- Poster
- Directed by: Matthew O'Callaghan
- Written by: Tom Sheppard
- Produced by: Allison Abbate; Spike Brandt; Tony Cervone;
- Music by: Christopher Lennertz
- Color process: Deluxe
- Production companies: Reel FX Creative Studios Warner Bros. Animation
- Distributed by: Warner Bros. Pictures
- Release date: December 17, 2010 (with Yogi Bear);
- Running time: 3 minutes
- Country: United States

= Rabid Rider =

Rabid Rider is a 2010 animated Looney Tunes short film featuring the characters Wile E. Coyote and the Road Runner. Directed by Matthew O'Callaghan and written by Tom Sheppard, the film was first shown in theaters before Warner Bros. Pictures' feature-length film Yogi Bear. In 2014, Warner Bros. Animation published this short on YouTube. The short was also shown before the 2018 theatrical re-release of Batman: Mask of the Phantasm.
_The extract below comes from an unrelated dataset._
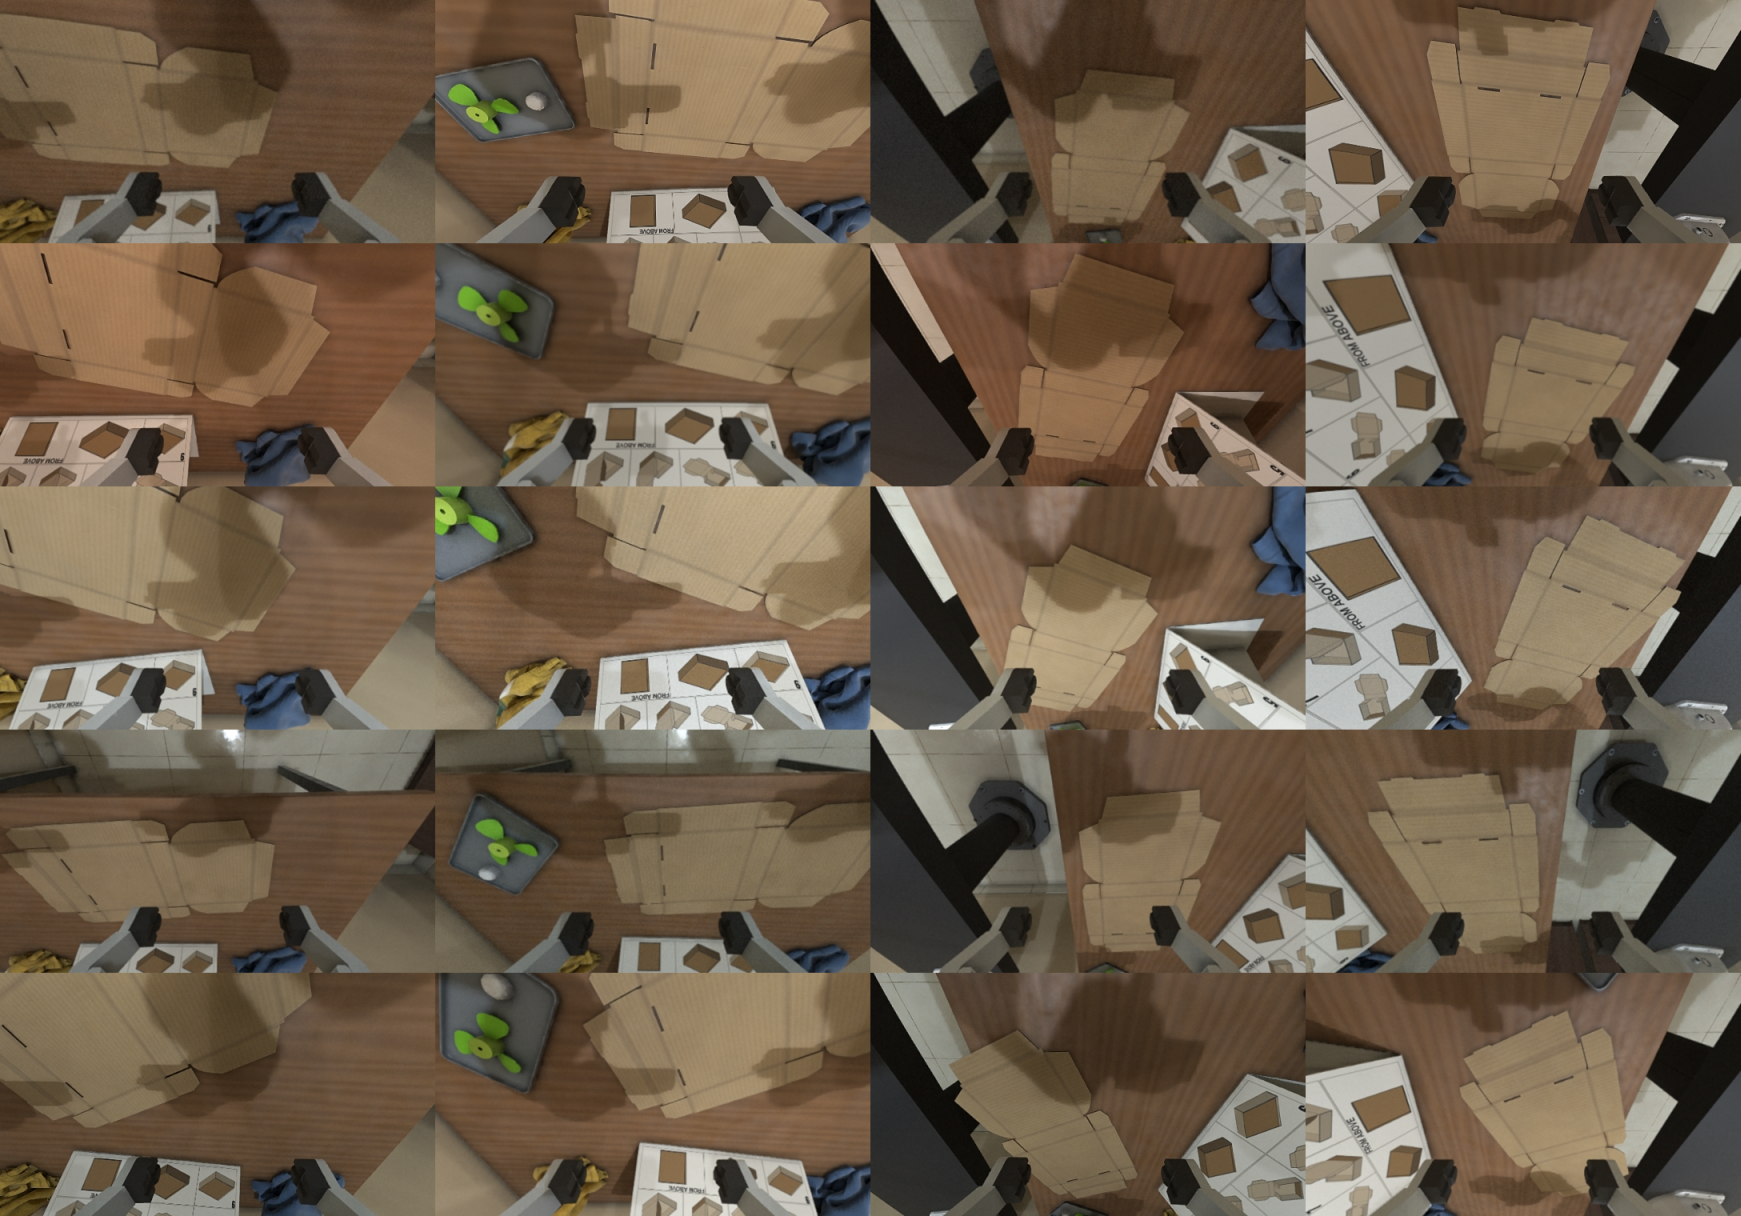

A 4D version – enhanced with physical effects like vibration, flashing lights and blasts of air – runs in a specially equipped theatre at the Cincinnati Zoo.

== Plot ==
Wile E. Coyote intends to use an ACME Hyper Sonic Transport to catch the Road Runner, but the transport has inherent problems of its own.

== Release ==
Rabid Rider was released theatrically by Warner Bros. Pictures with Yogi Bear.

===Home media===
The short was also released on the Yogi Bear Blu-ray.

The short was included on the Looney Tunes Super Stars' Road Runner and Wile E. Coyote: Supergenius Hijinks DVD. It was also included as a bonus on the DVD release of Looney Tunes: Rabbits Run.